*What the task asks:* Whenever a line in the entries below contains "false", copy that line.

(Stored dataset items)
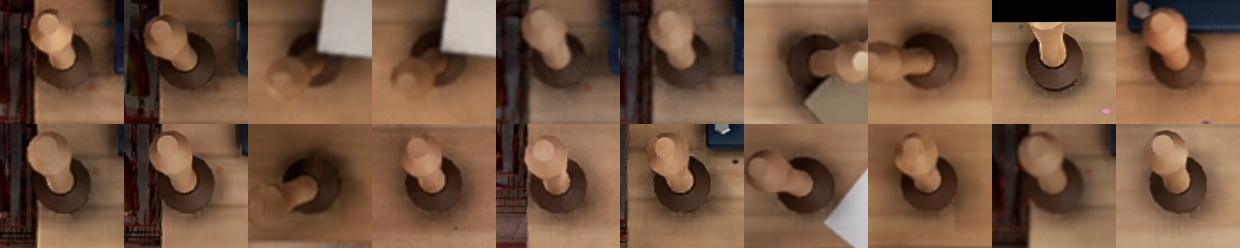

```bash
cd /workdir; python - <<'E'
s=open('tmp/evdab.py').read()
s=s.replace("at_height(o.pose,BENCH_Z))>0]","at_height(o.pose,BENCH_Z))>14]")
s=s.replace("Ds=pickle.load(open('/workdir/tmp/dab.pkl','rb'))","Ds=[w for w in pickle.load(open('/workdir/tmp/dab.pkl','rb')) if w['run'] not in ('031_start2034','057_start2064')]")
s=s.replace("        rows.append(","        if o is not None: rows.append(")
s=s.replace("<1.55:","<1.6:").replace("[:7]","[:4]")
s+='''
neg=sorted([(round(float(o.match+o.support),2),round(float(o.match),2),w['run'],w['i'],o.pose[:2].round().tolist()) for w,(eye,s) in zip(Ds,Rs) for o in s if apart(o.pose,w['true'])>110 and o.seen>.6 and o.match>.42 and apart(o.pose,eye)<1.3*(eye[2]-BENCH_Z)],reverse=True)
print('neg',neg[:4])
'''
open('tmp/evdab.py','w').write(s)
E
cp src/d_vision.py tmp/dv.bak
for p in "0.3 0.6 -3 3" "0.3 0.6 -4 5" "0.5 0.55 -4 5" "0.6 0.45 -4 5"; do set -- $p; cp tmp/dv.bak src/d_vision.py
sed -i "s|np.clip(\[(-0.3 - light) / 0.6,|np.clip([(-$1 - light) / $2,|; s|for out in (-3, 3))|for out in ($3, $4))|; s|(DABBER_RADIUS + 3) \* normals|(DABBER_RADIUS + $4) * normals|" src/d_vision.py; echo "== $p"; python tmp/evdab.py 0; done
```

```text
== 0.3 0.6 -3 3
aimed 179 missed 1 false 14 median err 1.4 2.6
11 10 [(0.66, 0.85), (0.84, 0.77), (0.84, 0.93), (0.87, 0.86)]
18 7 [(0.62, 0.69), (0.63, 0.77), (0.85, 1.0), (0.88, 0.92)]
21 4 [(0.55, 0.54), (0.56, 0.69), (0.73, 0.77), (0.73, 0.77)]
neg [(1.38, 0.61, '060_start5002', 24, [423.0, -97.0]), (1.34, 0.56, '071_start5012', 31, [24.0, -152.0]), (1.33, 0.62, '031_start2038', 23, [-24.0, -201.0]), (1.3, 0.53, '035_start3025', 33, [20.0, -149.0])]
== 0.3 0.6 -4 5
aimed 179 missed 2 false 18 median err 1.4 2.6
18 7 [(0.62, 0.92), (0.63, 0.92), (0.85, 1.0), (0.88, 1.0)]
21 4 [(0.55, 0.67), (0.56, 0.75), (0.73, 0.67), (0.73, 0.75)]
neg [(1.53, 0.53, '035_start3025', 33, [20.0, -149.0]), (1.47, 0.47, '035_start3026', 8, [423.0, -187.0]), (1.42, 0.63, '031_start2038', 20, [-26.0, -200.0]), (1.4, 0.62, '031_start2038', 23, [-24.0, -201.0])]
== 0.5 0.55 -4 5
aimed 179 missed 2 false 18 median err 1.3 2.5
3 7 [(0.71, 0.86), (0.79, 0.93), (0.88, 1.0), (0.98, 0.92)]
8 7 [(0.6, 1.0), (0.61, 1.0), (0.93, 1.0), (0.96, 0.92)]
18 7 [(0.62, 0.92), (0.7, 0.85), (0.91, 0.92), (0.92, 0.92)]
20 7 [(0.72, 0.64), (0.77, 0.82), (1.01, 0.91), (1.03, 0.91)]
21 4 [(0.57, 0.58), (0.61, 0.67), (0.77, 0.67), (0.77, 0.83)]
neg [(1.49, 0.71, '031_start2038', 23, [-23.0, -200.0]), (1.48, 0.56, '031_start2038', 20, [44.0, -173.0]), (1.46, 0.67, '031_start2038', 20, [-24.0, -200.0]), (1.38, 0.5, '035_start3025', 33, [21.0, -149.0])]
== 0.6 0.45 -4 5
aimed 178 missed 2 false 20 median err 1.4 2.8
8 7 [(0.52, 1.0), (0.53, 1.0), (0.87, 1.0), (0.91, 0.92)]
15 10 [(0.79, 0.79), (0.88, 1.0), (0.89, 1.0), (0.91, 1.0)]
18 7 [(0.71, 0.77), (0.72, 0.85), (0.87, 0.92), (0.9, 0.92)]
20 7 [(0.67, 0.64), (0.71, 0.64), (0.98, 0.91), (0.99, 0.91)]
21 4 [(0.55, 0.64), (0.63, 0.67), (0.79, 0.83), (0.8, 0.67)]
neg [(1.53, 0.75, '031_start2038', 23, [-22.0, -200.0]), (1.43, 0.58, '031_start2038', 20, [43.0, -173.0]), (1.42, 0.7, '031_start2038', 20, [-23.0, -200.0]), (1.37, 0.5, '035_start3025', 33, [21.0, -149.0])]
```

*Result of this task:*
aimed 179 missed 1 false 14 median err 1.4 2.6
aimed 179 missed 2 false 18 median err 1.4 2.6
aimed 179 missed 2 false 18 median err 1.3 2.5
aimed 178 missed 2 false 20 median err 1.4 2.8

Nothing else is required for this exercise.